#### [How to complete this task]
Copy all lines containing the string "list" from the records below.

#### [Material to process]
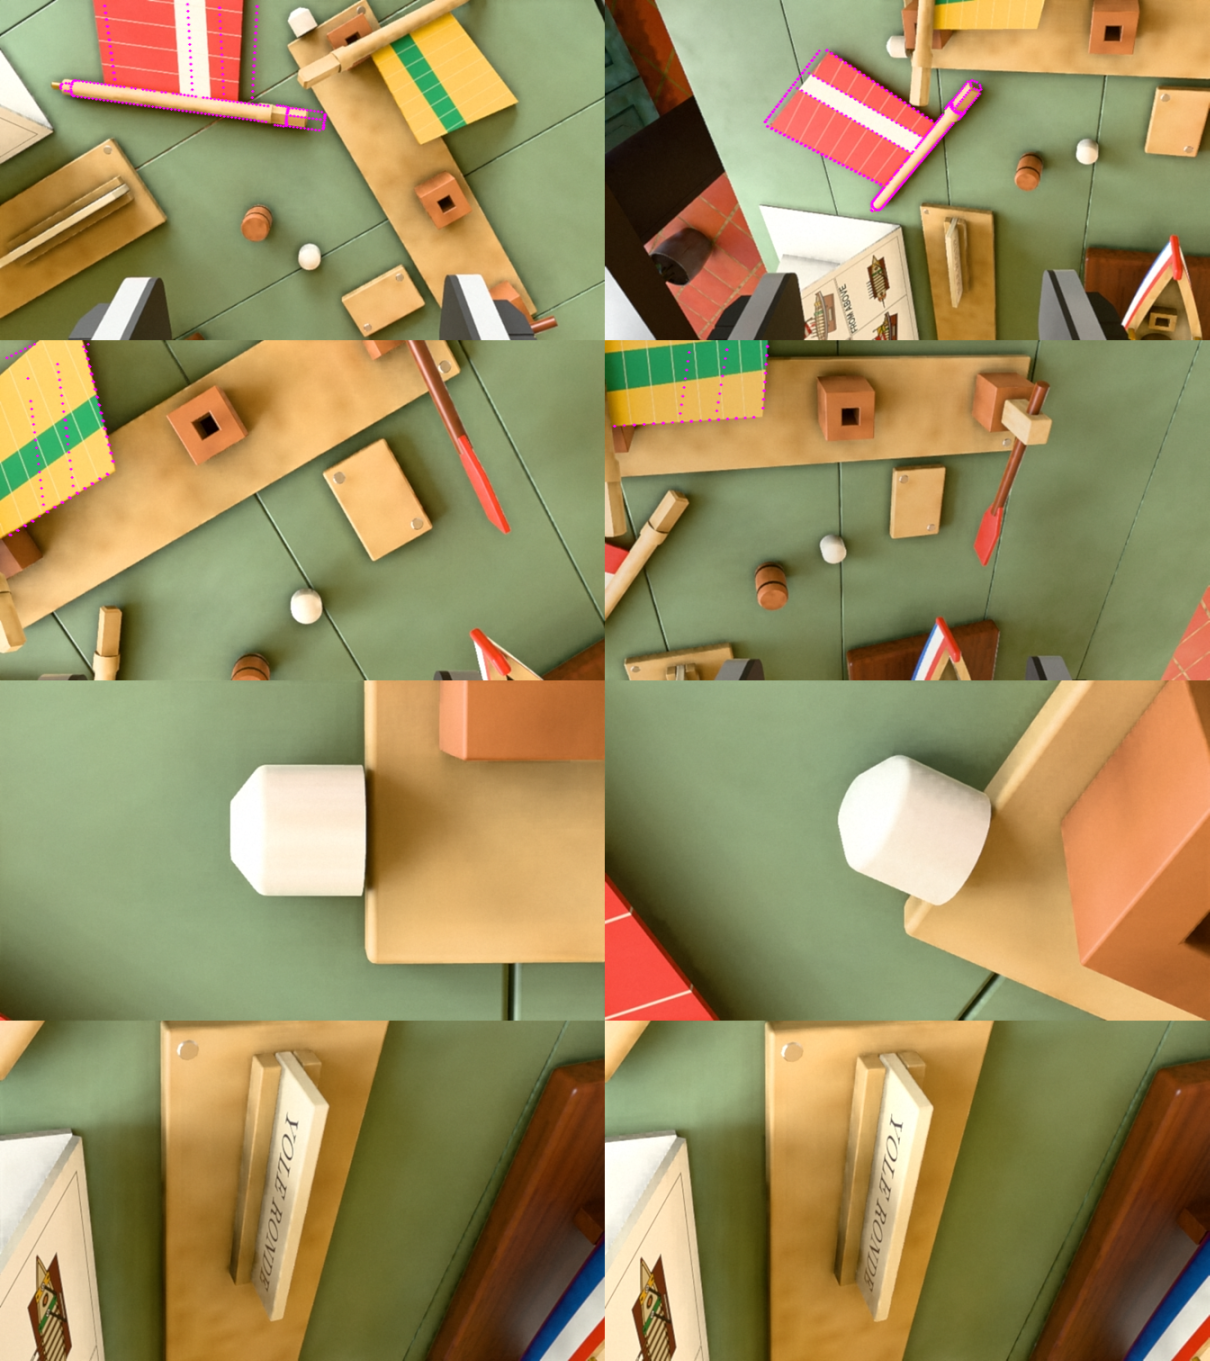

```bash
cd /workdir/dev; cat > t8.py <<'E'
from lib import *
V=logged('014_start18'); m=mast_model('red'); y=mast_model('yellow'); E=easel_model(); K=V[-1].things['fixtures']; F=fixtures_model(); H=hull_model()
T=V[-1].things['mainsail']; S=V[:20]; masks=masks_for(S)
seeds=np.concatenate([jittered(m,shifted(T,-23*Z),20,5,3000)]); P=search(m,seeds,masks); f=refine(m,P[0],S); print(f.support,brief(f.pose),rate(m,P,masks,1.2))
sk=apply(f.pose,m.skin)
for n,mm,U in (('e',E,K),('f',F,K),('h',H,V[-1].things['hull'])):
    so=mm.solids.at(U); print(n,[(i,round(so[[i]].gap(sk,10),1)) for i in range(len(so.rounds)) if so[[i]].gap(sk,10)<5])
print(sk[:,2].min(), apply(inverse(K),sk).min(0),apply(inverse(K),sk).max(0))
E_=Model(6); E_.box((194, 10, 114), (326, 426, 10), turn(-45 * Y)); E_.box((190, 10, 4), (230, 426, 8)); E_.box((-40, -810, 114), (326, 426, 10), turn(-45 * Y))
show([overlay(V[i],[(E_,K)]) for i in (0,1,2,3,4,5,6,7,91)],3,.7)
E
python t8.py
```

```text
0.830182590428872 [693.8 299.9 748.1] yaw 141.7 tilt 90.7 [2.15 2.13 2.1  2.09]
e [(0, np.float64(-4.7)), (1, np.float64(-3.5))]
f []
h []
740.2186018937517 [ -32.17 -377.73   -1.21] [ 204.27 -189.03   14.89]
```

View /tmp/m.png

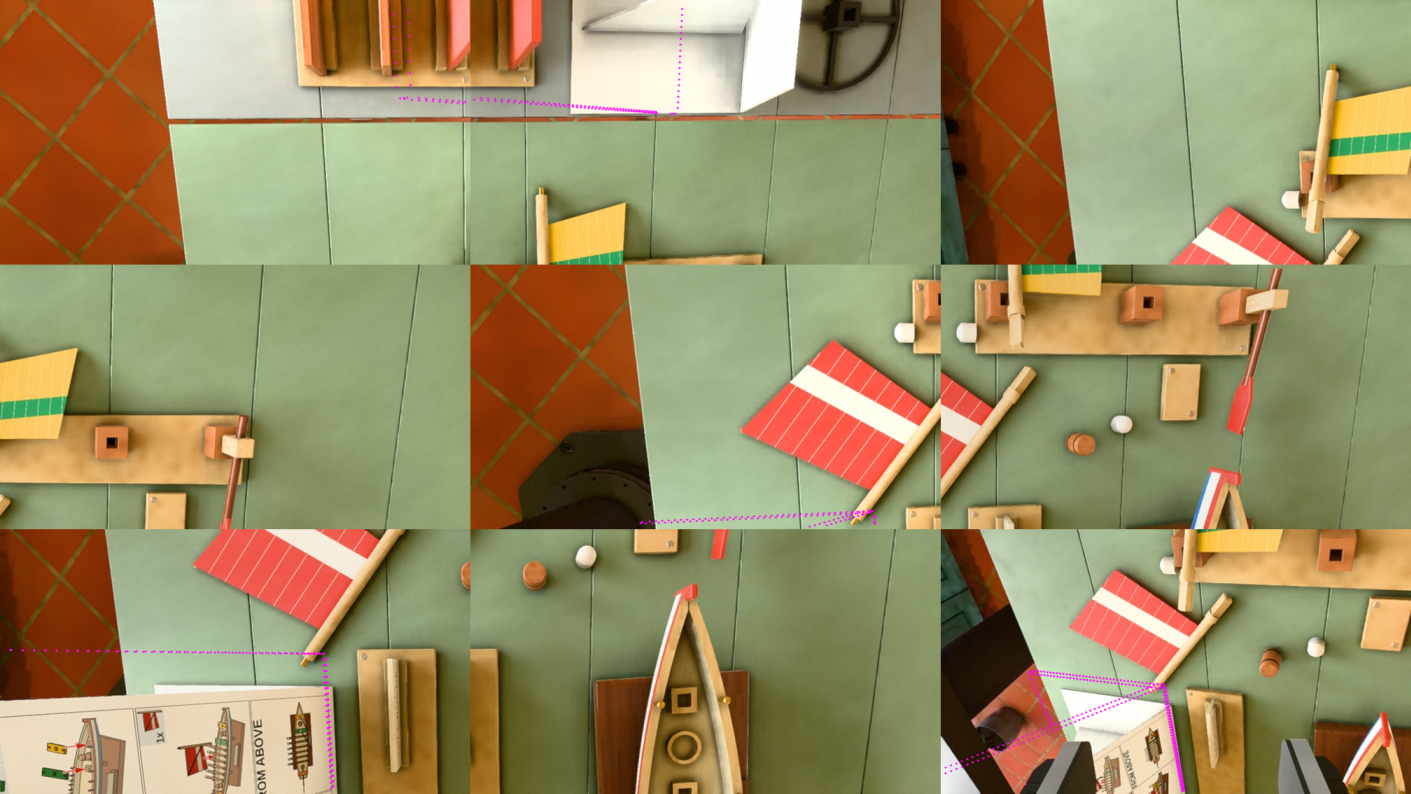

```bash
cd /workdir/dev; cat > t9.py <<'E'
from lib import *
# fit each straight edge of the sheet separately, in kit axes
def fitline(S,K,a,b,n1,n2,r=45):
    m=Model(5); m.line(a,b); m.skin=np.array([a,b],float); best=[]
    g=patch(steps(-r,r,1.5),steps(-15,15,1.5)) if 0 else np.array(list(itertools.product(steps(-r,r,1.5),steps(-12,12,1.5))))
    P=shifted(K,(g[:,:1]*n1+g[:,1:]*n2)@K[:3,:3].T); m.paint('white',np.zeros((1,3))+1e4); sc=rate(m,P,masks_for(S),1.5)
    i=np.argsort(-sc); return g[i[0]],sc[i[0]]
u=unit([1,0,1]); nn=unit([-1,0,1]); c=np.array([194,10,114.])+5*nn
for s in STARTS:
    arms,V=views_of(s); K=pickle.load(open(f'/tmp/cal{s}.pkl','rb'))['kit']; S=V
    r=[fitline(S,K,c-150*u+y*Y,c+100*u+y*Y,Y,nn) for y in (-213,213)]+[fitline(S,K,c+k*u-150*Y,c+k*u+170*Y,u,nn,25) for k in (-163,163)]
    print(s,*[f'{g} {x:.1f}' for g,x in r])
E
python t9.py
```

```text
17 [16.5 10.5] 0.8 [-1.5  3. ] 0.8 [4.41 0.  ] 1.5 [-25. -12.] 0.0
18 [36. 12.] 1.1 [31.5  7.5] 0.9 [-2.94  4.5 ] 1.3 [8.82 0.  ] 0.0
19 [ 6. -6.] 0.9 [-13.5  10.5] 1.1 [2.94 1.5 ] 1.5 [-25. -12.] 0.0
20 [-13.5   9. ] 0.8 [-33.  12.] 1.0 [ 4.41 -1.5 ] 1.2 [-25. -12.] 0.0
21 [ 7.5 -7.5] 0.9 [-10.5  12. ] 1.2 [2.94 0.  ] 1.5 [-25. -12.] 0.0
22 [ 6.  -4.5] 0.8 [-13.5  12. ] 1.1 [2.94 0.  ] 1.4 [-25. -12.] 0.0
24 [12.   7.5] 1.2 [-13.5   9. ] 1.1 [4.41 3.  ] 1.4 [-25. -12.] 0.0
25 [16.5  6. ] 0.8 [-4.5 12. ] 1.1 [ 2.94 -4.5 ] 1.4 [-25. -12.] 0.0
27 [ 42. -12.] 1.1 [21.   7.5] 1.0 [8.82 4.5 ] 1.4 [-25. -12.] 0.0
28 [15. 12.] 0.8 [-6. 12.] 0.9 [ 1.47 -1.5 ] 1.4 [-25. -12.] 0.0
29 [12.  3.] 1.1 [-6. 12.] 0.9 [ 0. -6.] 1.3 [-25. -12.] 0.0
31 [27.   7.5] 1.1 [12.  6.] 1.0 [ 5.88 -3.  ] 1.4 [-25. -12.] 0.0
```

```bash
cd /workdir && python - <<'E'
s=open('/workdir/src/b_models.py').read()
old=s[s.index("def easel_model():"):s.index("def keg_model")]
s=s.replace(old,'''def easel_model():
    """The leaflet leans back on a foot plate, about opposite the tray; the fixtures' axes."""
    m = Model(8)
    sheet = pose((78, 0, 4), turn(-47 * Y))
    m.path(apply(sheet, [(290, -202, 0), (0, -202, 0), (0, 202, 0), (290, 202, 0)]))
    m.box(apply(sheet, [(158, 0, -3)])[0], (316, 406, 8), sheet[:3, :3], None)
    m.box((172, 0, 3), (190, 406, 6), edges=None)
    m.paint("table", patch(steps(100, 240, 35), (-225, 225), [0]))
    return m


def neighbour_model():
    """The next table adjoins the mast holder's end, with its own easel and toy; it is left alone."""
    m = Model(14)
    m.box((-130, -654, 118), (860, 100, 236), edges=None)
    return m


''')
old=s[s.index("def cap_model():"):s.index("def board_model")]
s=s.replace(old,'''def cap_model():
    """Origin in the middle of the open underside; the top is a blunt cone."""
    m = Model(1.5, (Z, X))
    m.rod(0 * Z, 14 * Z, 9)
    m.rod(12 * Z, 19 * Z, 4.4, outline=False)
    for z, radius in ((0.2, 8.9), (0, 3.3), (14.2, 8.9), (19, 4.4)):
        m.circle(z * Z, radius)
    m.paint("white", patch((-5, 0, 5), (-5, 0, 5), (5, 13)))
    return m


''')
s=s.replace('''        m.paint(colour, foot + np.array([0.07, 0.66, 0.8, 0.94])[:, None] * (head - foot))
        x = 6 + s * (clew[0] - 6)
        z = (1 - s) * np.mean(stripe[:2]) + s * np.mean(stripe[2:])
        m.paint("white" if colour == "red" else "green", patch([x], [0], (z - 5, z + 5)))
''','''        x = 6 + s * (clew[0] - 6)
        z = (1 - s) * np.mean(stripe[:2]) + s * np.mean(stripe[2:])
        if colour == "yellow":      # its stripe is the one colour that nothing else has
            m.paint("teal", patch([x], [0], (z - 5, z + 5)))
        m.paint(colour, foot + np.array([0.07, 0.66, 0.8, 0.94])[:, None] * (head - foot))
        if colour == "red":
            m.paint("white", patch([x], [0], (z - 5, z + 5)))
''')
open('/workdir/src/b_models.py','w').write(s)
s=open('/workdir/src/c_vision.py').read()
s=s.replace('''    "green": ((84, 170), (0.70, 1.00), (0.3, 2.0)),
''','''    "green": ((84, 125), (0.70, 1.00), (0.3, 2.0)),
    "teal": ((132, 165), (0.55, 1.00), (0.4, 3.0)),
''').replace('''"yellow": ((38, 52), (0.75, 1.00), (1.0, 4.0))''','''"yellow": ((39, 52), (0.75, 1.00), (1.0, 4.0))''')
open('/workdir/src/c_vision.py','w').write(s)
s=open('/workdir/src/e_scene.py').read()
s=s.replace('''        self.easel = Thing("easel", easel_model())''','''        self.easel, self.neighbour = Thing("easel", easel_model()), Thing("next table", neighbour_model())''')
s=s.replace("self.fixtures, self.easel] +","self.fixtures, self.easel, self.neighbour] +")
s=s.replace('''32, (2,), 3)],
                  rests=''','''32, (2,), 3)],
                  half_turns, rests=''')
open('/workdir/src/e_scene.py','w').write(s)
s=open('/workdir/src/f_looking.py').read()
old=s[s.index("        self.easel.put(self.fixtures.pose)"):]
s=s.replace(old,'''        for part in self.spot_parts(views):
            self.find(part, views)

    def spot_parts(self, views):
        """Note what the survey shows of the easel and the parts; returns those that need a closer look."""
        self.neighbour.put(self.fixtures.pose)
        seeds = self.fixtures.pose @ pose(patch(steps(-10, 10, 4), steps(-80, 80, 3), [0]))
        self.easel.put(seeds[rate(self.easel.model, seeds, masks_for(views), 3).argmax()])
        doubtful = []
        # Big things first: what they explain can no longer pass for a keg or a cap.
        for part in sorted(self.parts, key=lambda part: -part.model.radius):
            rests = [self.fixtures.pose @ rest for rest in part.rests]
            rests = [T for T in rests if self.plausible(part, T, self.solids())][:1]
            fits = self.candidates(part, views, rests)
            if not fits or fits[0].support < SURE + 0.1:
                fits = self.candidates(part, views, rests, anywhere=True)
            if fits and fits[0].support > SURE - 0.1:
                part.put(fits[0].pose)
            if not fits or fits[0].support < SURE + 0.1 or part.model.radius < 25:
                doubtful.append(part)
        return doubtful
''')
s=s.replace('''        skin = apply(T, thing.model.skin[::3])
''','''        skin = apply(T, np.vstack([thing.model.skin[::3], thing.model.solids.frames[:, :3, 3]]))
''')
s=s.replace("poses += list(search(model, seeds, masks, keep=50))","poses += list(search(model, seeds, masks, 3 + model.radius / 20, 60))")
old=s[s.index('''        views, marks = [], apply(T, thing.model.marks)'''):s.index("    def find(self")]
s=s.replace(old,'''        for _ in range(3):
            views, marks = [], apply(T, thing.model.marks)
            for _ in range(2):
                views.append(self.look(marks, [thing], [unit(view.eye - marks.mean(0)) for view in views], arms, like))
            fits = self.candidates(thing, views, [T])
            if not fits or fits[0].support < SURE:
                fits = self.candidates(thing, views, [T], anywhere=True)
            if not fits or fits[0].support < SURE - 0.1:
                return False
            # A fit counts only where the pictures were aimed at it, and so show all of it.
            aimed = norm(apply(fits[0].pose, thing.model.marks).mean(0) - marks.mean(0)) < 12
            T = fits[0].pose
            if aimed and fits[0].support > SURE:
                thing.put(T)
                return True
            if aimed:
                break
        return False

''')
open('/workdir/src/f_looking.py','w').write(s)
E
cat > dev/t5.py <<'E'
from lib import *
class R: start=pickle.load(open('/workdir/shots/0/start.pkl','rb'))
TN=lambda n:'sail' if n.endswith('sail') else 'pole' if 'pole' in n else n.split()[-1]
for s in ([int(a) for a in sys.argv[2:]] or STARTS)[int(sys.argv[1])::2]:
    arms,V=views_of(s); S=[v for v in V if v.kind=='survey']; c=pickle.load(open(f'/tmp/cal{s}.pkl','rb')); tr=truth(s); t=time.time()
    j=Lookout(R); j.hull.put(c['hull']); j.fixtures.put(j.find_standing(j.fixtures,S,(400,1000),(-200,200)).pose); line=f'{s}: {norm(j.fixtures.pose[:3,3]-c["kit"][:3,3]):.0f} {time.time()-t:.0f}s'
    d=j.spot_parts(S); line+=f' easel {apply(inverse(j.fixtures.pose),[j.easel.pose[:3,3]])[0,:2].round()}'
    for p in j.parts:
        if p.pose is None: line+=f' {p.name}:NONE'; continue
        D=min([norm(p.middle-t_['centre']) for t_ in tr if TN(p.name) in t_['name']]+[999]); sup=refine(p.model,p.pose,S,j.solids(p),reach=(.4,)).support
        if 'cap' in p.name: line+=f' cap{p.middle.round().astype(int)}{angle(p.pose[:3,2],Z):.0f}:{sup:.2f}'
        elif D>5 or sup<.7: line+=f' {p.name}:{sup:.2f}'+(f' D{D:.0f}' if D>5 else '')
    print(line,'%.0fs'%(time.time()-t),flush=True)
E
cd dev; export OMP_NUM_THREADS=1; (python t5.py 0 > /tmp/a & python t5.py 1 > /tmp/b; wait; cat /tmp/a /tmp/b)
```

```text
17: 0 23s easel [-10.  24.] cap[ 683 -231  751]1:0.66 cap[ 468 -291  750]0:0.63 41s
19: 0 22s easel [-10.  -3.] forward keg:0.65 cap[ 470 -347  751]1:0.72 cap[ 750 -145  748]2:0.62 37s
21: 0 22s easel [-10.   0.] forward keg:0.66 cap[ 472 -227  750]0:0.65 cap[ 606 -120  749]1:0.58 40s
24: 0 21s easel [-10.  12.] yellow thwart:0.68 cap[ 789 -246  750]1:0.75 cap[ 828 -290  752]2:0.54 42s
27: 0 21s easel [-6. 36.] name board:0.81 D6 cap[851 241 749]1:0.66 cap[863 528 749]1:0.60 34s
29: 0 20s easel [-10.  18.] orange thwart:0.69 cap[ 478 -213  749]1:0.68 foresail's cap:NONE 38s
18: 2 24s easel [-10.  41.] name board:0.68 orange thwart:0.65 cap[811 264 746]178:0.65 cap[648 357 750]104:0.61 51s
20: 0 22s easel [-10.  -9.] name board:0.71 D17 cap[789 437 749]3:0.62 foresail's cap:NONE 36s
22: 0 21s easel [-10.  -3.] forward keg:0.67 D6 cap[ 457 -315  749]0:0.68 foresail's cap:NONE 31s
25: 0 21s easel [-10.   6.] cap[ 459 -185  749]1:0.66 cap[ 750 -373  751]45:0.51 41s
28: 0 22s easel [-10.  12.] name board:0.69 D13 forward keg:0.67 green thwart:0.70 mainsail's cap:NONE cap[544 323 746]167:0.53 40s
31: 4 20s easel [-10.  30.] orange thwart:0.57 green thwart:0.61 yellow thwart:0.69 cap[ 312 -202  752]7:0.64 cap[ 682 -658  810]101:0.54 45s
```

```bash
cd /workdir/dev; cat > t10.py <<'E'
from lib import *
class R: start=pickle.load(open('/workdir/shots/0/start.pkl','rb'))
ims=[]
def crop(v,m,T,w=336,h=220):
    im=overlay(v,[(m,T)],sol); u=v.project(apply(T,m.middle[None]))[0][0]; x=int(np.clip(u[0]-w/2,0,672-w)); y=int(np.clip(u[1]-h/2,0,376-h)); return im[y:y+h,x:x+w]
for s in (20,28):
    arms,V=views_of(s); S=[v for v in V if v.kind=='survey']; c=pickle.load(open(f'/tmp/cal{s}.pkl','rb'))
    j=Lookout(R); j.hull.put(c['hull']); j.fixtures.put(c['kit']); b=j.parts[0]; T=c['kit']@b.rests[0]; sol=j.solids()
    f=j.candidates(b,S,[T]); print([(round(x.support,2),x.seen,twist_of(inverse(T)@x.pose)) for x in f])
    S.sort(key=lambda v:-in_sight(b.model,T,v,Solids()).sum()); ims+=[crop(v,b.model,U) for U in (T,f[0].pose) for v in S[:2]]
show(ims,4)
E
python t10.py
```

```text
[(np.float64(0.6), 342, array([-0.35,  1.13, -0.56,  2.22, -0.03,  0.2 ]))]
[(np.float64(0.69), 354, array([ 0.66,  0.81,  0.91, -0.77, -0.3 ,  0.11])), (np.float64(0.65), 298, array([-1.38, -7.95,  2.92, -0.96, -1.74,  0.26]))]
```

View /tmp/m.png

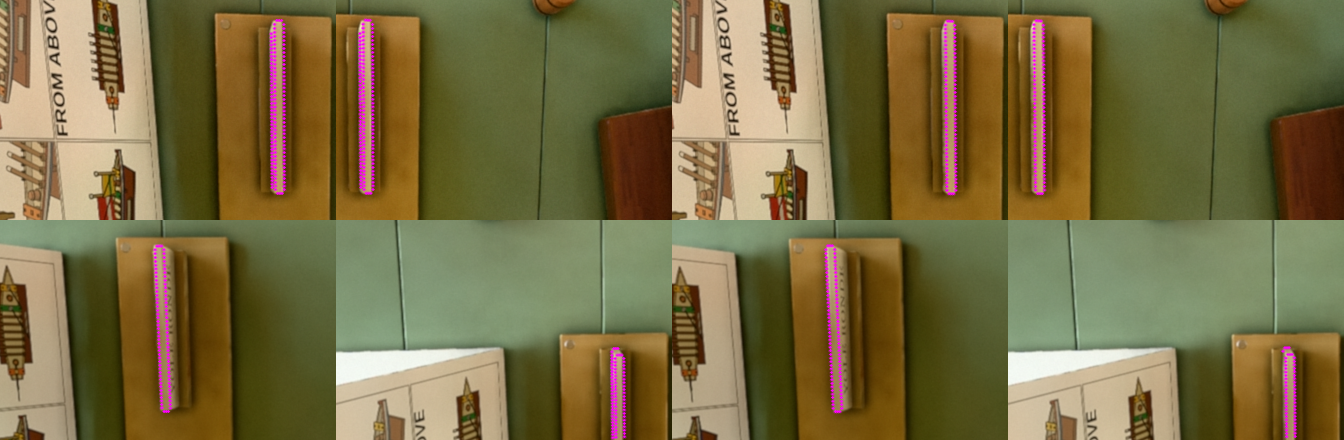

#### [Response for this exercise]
    g=patch(steps(-r,r,1.5),steps(-15,15,1.5)) if 0 else np.array(list(itertools.product(steps(-r,r,1.5),steps(-12,12,1.5))))
s=s.replace("poses += list(search(model, seeds, masks, keep=50))","poses += list(search(model, seeds, masks, 3 + model.radius / 20, 60))")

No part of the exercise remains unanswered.